Speaking of logical leaps, the assertion that decreasing the cost of obtaining drugs would decrease access makes no sense. Instead of obtaining drugs but not seeing the doctor, what you have now is not obtaining the drugs in the first place. This regulation increases the cost of health care by increasing the cost of drugs through increasing the price of a doctor's visit. How reversing this is a bad thing I have no idea.

Some would point to the fact that drugs switching to OTC actually are harmful because insurers no longer would cover them. This is wrong on two accounts: first, some OTC drugs prescribed by a doctor are currently covered by insurance. Second, if all drugs became OTC, insurers would still cover most or even all of them. Think of it this way. If all insurers no longer had to pay the cost of drugs, but still charged the same premiums, profits through the whole industry would skyrocket. Competition would force insurers to offer coverage for OTC drugs until those new profits had evaporated.

Educated Guesswork has an interesting proposal to test this policy:
What we need is a controlled trial. Let's take a reasonable-sized population (thousands, probably) and offer half of them unrestricted personal-use access to previously prescription drugs (excepting scheduled drugs, antibiotics, and antivirals). We monitor them for a year or two and measure morbidity and mortality.

If such a trial were conducted and it showed no significant difference would the people who are currently opposed to removing the prescription requirement now favor it? If not, why not?
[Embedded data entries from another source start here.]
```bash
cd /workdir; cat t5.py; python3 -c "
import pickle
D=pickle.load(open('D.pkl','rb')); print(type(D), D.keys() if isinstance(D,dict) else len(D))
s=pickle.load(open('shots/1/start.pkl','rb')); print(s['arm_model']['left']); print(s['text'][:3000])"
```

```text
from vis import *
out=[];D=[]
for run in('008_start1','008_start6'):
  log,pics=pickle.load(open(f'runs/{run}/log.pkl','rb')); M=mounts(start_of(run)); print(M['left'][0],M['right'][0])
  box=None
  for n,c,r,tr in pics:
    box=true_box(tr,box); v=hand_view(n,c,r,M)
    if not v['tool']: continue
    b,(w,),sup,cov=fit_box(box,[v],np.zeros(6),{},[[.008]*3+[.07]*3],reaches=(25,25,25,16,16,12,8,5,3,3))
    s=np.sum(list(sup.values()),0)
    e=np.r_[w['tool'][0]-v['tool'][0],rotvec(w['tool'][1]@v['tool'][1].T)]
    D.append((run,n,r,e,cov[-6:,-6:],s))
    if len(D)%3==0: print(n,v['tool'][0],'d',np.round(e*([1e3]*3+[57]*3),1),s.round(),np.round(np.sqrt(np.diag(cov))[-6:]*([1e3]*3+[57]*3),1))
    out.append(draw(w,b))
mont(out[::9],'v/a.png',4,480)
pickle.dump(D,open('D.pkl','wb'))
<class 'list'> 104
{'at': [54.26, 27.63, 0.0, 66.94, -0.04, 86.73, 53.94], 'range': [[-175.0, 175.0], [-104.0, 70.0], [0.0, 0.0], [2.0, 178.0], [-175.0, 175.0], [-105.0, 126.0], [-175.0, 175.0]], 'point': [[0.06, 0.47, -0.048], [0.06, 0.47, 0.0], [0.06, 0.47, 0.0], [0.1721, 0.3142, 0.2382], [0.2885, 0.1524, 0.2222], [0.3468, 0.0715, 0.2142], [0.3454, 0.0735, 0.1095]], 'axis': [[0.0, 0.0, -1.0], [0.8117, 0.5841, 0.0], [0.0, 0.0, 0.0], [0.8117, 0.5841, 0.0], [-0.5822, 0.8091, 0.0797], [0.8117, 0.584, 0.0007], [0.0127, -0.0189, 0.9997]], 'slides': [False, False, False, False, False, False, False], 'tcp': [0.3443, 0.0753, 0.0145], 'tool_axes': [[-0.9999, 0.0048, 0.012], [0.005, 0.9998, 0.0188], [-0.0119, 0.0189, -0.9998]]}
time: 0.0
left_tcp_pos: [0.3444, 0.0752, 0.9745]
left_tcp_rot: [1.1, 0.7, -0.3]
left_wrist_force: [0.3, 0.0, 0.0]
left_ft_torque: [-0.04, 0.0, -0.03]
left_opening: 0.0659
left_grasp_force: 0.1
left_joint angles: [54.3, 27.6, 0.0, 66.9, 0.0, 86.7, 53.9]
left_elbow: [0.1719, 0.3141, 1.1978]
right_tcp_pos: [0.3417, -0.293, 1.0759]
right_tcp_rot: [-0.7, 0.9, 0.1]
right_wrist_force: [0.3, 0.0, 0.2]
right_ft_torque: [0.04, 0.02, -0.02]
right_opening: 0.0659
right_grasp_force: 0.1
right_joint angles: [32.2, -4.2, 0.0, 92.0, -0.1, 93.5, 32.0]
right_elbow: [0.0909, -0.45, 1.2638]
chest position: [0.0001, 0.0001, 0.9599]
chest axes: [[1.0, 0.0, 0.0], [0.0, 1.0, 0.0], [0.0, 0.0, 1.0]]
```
Now, I don't expect that this experiment will actually be conducted--though I think it would be a good one--but that doesn't mean that we can't try to answer this question without it. Are there natural constituencies who have easier access to prescription drugs? Maybe people who live close to Mexico and can drive over the border? Has the existence of Internet pharmacies changed the situation at all? Obviously, an epidemiological study of this kind would be less convincing than a controlled trial, but it would be a good start.
And finally I'd like to leave this discussion behind (maybe) by quoting RGL over at the medrants discussion board:
What these radicals are doing is to create a straw man, under the guise of liberty, and then make these reckless statements and attack physicians' motives to serve their own narrow and selfish interests.
Virginia Postrel recently commented that she felt as if she had finally arrived when she saw her work on an on-line term paper service. Similarly, I feel like I have accomplished something to have such invectives thrown at me. It has all been worth it.